Call me a negative ninny.
posted by troutfishing at 3:55 AM on September 24, 2004


I thought the article had enough links to support its reasoning, as Israel's relationship to the US, as well as Israel's role in many things Middle East have often been debated between MeFites.
posted by acrobat at 4:26 AM on September 24, 2004


I am ashamed to say how little I knew of this. Although I support the right of Israel to exist, I do not think that the atrocities detailed here are justified by that principle. Atrocities need to be publicised - no matter who commits them.

Sheesh. I am speechless now.
posted by dash_slot- at 4:45 AM on September 24, 2004


the occupation forces chose a less reported form of violence to subdue the rebels – soldiers held them down and broke their bones. [...] One episode was caught on film, and can be viewed in various documentaries. The Israeli cameraman was later killed by Israeli forces.

Woah.

I would really like to hear Project Censored's rebuttal to this heavily footnoted piece. Hell, anyone's rebuttal.
posted by Civil_Disobedient at 5:07 AM on September 24, 2004


Behind the current temporary ascendant triumphs of PR - in glossing over cruel, savage, bloody ground level realities in the Israeli-Palestinian conflict. Iraq, and elsewhere, lie the eternal perogatives of wealth and power.

[ So it has always been, but never has the veil of self deluding shop talk, whether churned out by convertible driving, corn fed boileroom Midwest communication majors, english speaking Indian graduate students, or computers, hung as such a thickly ubiquitious, obfuscatory pall - reminscent of the great age of coal burning but instead this time emitted by ravenous cash burning D.C. think tanks - which imparts a stench that recasts lucidity and moral clarity in a new light - as negativity and needless had wringing.

Adolf Hitler, Dale Carnegie and Norman Vincent Peale, smirking on low amidst the sulphur, dance a little, joyous jig - and join Coue, Eddie Bernays, and Ivy Lee in a gaseous, oily clusterfuck. ]

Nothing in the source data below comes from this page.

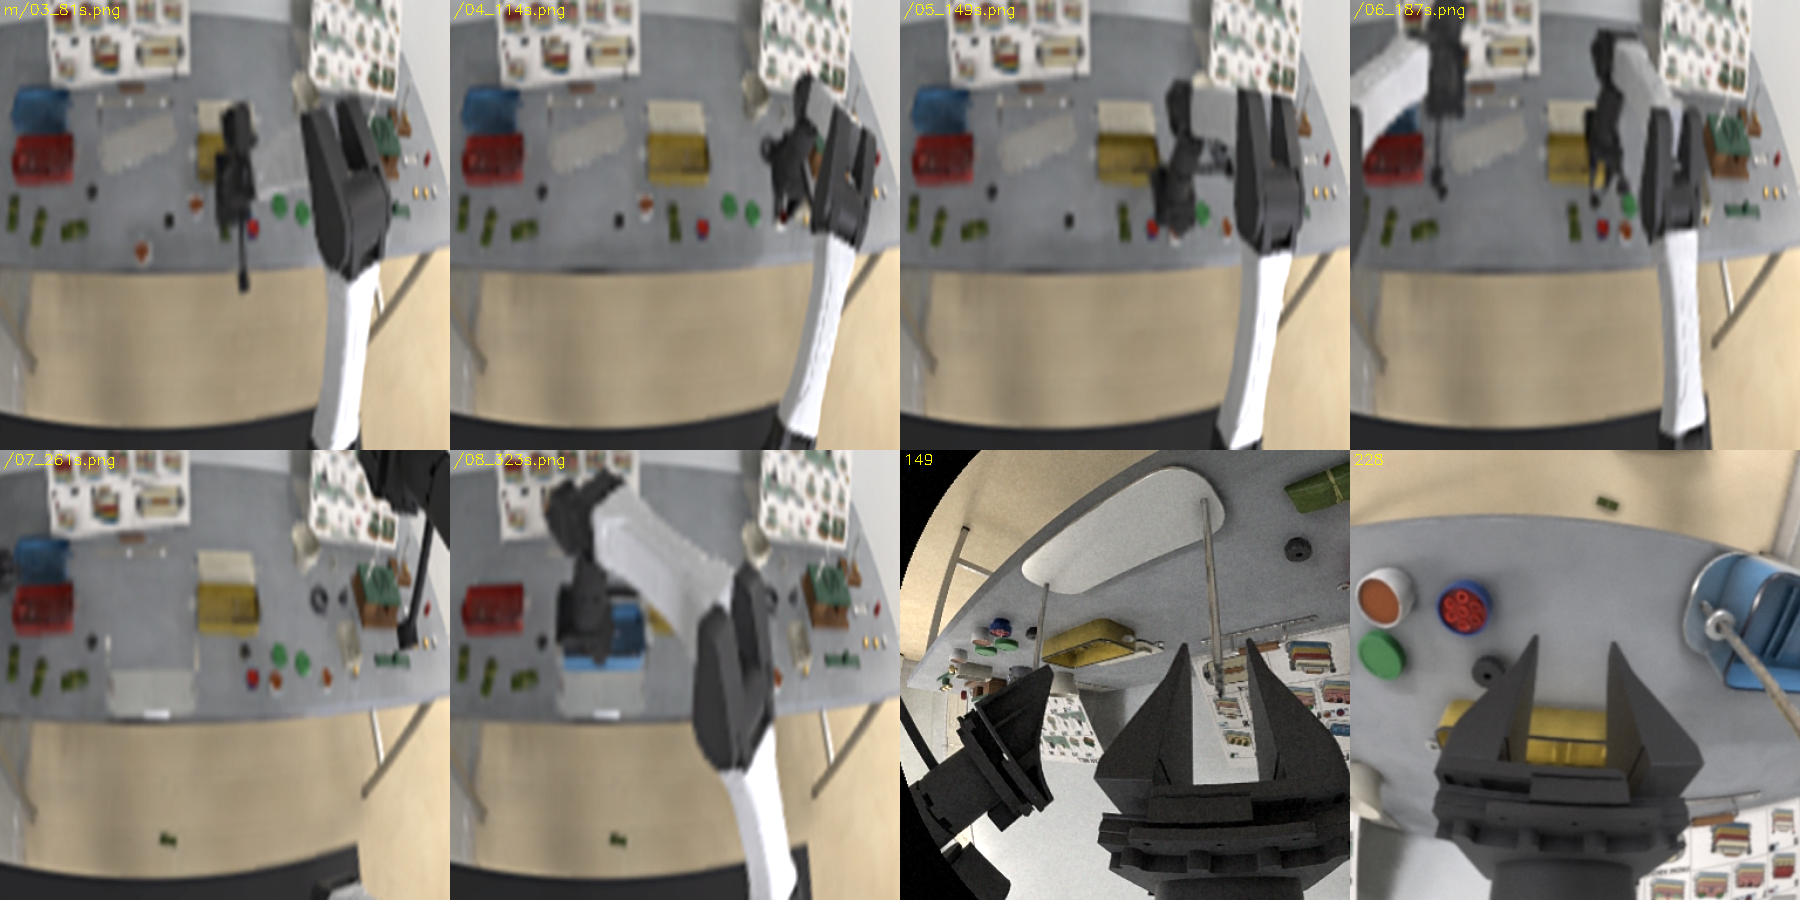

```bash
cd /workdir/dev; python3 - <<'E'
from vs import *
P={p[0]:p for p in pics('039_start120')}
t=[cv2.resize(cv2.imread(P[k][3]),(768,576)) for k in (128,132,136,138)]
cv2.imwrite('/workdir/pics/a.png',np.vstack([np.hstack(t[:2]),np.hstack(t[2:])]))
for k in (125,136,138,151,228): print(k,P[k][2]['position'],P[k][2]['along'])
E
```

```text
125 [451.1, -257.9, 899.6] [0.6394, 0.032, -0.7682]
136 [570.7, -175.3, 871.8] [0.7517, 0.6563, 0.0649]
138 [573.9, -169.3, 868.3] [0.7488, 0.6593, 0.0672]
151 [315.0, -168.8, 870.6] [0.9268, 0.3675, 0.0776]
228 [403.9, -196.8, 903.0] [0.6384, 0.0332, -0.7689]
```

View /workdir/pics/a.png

I apologize in advance for my off color derail.
posted by troutfishing at 5:07 AM on September 24, 2004


Civil_Disobedient - I imagine the Bush Administration would like to perfect the same methods in Iraq. But, that sort of quiet brutality takes time, extensive military intelligence and deep cultural familiarity, immense manpower, and - well, errr - intelligence.....

All currently lacking on the aforementioned runaway train.
posted by troutfishing at 5:12 AM on September 24, 2004


"needless hang wringing", that should have been.
posted by troutfishing at 5:14 AM on September 24, 2004


I knew some of this - if there's any benefit at all to our obsession with Israel on MetaFilter, it's that it caused me to seek out a better understanding of the history of the I/P conflict and not rely on the conventional American wisdom of "Israel gooooooood, Arabs baaaaaaad..." If America knew, indeed...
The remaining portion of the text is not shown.